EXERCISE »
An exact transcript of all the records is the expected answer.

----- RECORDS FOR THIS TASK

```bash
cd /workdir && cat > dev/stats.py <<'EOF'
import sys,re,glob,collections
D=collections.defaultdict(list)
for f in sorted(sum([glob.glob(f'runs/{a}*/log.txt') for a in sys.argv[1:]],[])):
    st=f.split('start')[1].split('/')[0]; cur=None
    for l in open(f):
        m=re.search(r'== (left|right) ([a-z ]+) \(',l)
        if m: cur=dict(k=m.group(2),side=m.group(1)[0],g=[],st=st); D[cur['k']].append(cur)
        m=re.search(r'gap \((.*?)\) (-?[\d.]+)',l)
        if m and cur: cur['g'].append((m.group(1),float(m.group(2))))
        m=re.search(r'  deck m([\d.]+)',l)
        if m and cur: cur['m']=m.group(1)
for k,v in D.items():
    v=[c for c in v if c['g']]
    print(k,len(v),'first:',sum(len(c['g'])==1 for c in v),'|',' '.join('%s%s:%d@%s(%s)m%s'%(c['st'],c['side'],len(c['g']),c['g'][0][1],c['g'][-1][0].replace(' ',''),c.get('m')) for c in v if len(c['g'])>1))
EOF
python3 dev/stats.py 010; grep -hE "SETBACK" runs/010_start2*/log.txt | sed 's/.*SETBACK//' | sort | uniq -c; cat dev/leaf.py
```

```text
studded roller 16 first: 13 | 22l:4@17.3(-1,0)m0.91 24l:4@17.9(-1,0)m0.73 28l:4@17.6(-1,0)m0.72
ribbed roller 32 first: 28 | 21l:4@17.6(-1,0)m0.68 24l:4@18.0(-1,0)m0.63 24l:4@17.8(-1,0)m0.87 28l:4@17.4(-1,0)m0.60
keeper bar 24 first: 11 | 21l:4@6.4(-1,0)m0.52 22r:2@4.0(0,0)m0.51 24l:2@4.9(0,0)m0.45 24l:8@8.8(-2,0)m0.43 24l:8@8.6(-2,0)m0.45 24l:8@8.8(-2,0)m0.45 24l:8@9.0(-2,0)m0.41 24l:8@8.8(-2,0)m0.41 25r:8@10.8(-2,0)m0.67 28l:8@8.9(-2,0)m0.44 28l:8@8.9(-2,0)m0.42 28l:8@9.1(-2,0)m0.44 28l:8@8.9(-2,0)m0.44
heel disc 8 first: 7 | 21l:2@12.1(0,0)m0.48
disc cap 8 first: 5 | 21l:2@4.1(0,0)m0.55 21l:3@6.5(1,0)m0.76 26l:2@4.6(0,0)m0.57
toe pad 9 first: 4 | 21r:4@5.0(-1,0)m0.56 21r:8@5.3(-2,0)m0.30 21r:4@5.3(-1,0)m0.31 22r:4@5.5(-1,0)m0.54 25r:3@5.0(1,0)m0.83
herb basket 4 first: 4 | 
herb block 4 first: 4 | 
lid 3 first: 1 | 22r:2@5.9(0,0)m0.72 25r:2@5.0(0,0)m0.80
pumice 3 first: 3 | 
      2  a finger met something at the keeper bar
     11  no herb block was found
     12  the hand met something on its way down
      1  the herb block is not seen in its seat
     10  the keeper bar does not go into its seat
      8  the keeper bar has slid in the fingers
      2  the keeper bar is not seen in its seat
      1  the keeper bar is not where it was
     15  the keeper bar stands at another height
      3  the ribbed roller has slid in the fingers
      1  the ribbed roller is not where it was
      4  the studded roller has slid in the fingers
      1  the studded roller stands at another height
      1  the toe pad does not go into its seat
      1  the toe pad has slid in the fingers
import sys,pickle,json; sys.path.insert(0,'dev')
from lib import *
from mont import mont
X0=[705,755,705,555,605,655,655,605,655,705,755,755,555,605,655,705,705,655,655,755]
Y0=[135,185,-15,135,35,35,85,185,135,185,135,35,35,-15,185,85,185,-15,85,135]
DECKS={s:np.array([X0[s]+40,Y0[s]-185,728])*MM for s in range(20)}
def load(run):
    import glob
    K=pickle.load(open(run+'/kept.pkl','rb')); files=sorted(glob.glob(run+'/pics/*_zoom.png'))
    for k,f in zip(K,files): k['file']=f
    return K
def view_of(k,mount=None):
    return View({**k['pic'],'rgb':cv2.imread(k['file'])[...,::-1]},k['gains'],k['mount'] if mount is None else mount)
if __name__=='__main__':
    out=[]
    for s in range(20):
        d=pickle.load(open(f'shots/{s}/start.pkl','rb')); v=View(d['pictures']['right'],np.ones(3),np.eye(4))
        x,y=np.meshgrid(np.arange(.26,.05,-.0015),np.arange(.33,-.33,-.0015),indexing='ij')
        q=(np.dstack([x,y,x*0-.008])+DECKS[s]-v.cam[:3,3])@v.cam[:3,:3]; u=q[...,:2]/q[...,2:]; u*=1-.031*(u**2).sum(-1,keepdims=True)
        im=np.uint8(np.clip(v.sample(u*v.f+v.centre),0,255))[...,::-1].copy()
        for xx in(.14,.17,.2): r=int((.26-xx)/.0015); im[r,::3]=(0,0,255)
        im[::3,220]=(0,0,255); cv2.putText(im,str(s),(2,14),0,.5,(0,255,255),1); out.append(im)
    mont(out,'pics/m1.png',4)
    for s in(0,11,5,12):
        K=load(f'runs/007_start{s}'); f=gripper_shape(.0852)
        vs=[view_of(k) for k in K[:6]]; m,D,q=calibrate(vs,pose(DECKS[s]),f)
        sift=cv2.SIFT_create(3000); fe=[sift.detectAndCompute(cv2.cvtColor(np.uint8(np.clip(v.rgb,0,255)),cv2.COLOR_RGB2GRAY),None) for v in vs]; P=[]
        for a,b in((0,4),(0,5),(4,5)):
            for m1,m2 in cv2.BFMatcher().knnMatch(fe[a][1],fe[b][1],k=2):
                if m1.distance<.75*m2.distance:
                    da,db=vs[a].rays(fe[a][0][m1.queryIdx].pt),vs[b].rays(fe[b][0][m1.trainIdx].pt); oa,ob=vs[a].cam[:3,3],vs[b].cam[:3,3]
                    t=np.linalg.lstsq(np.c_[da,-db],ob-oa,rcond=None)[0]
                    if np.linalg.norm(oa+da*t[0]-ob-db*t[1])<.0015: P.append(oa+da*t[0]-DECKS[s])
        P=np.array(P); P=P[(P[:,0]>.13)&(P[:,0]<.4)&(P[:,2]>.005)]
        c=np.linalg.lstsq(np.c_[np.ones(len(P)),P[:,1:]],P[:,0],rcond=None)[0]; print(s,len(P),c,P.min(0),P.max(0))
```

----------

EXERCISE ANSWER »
```bash
cd /workdir && cat > dev/stats.py <<'EOF'
import sys,re,glob,collections
D=collections.defaultdict(list)
for f in sorted(sum([glob.glob(f'runs/{a}*/log.txt') for a in sys.argv[1:]],[])):
    st=f.split('start')[1].split('/')[0]; cur=None
    for l in open(f):
        m=re.search(r'== (left|right) ([a-z ]+) \(',l)
        if m: cur=dict(k=m.group(2),side=m.group(1)[0],g=[],st=st); D[cur['k']].append(cur)
        m=re.search(r'gap \((.*?)\) (-?[\d.]+)',l)
        if m and cur: cur['g'].append((m.group(1),float(m.group(2))))
        m=re.search(r'  deck m([\d.]+)',l)
        if m and cur: cur['m']=m.group(1)
for k,v in D.items():
    v=[c for c in v if c['g']]
    print(k,len(v),'first:',sum(len(c['g'])==1 for c in v),'|',' '.join('%s%s:%d@%s(%s)m%s'%(c['st'],c['side'],len(c['g']),c['g'][0][1],c['g'][-1][0].replace(' ',''),c.get('m')) for c in v if len(c['g'])>1))
EOF
python3 dev/stats.py 010; grep -hE "SETBACK" runs/010_start2*/log.txt | sed 's/.*SETBACK//' | sort | uniq -c; cat dev/leaf.py
```

```text
studded roller 16 first: 13 | 22l:4@17.3(-1,0)m0.91 24l:4@17.9(-1,0)m0.73 28l:4@17.6(-1,0)m0.72
ribbed roller 32 first: 28 | 21l:4@17.6(-1,0)m0.68 24l:4@18.0(-1,0)m0.63 24l:4@17.8(-1,0)m0.87 28l:4@17.4(-1,0)m0.60
keeper bar 24 first: 11 | 21l:4@6.4(-1,0)m0.52 22r:2@4.0(0,0)m0.51 24l:2@4.9(0,0)m0.45 24l:8@8.8(-2,0)m0.43 24l:8@8.6(-2,0)m0.45 24l:8@8.8(-2,0)m0.45 24l:8@9.0(-2,0)m0.41 24l:8@8.8(-2,0)m0.41 25r:8@10.8(-2,0)m0.67 28l:8@8.9(-2,0)m0.44 28l:8@8.9(-2,0)m0.42 28l:8@9.1(-2,0)m0.44 28l:8@8.9(-2,0)m0.44
heel disc 8 first: 7 | 21l:2@12.1(0,0)m0.48
disc cap 8 first: 5 | 21l:2@4.1(0,0)m0.55 21l:3@6.5(1,0)m0.76 26l:2@4.6(0,0)m0.57
toe pad 9 first: 4 | 21r:4@5.0(-1,0)m0.56 21r:8@5.3(-2,0)m0.30 21r:4@5.3(-1,0)m0.31 22r:4@5.5(-1,0)m0.54 25r:3@5.0(1,0)m0.83
herb basket 4 first: 4 | 
herb block 4 first: 4 | 
lid 3 first: 1 | 22r:2@5.9(0,0)m0.72 25r:2@5.0(0,0)m0.80
pumice 3 first: 3 | 
      2  a finger met something at the keeper bar
     11  no herb block was found
     12  the hand met something on its way down
      1  the herb block is not seen in its seat
     10  the keeper bar does not go into its seat
      8  the keeper bar has slid in the fingers
      2  the keeper bar is not seen in its seat
      1  the keeper bar is not where it was
     15  the keeper bar stands at another height
      3  the ribbed roller has slid in the fingers
      1  the ribbed roller is not where it was
      4  the studded roller has slid in the fingers
      1  the studded roller stands at another height
      1  the toe pad does not go into its seat
      1  the toe pad has slid in the fingers
import sys,pickle,json; sys.path.insert(0,'dev')
from lib import *
from mont import mont
X0=[705,755,705,555,605,655,655,605,655,705,755,755,555,605,655,705,705,655,655,755]
Y0=[135,185,-15,135,35,35,85,185,135,185,135,35,35,-15,185,85,185,-15,85,135]
DECKS={s:np.array([X0[s]+40,Y0[s]-185,728])*MM for s in range(20)}
def load(run):
    import glob
    K=pickle.load(open(run+'/kept.pkl','rb')); files=sorted(glob.glob(run+'/pics/*_zoom.png'))
    for k,f in zip(K,files): k['file']=f
    return K
def view_of(k,mount=None):
    return View({**k['pic'],'rgb':cv2.imread(k['file'])[...,::-1]},k['gains'],k['mount'] if mount is None else mount)
if __name__=='__main__':
    out=[]
    for s in range(20):
        d=pickle.load(open(f'shots/{s}/start.pkl','rb')); v=View(d['pictures']['right'],np.ones(3),np.eye(4))
        x,y=np.meshgrid(np.arange(.26,.05,-.0015),np.arange(.33,-.33,-.0015),indexing='ij')
        q=(np.dstack([x,y,x*0-.008])+DECKS[s]-v.cam[:3,3])@v.cam[:3,:3]; u=q[...,:2]/q[...,2:]; u*=1-.031*(u**2).sum(-1,keepdims=True)
        im=np.uint8(np.clip(v.sample(u*v.f+v.centre),0,255))[...,::-1].copy()
        for xx in(.14,.17,.2): r=int((.26-xx)/.0015); im[r,::3]=(0,0,255)
        im[::3,220]=(0,0,255); cv2.putText(im,str(s),(2,14),0,.5,(0,255,255),1); out.append(im)
    mont(out,'pics/m1.png',4)
    for s in(0,11,5,12):
        K=load(f'runs/007_start{s}'); f=gripper_shape(.0852)
        vs=[view_of(k) for k in K[:6]]; m,D,q=calibrate(vs,pose(DECKS[s]),f)
        sift=cv2.SIFT_create(3000); fe=[sift.detectAndCompute(cv2.cvtColor(np.uint8(np.clip(v.rgb,0,255)),cv2.COLOR_RGB2GRAY),None) for v in vs]; P=[]
        for a,b in((0,4),(0,5),(4,5)):
            for m1,m2 in cv2.BFMatcher().knnMatch(fe[a][1],fe[b][1],k=2):
                if m1.distance<.75*m2.distance:
                    da,db=vs[a].rays(fe[a][0][m1.queryIdx].pt),vs[b].rays(fe[b][0][m1.trainIdx].pt); oa,ob=vs[a].cam[:3,3],vs[b].cam[:3,3]
                    t=np.linalg.lstsq(np.c_[da,-db],ob-oa,rcond=None)[0]
                    if np.linalg.norm(oa+da*t[0]-ob-db*t[1])<.0015: P.append(oa+da*t[0]-DECKS[s])
        P=np.array(P); P=P[(P[:,0]>.13)&(P[:,0]<.4)&(P[:,2]>.005)]
        c=np.linalg.lstsq(np.c_[np.ones(len(P)),P[:,1:]],P[:,0],rcond=None)[0]; print(s,len(P),c,P.min(0),P.max(0))
```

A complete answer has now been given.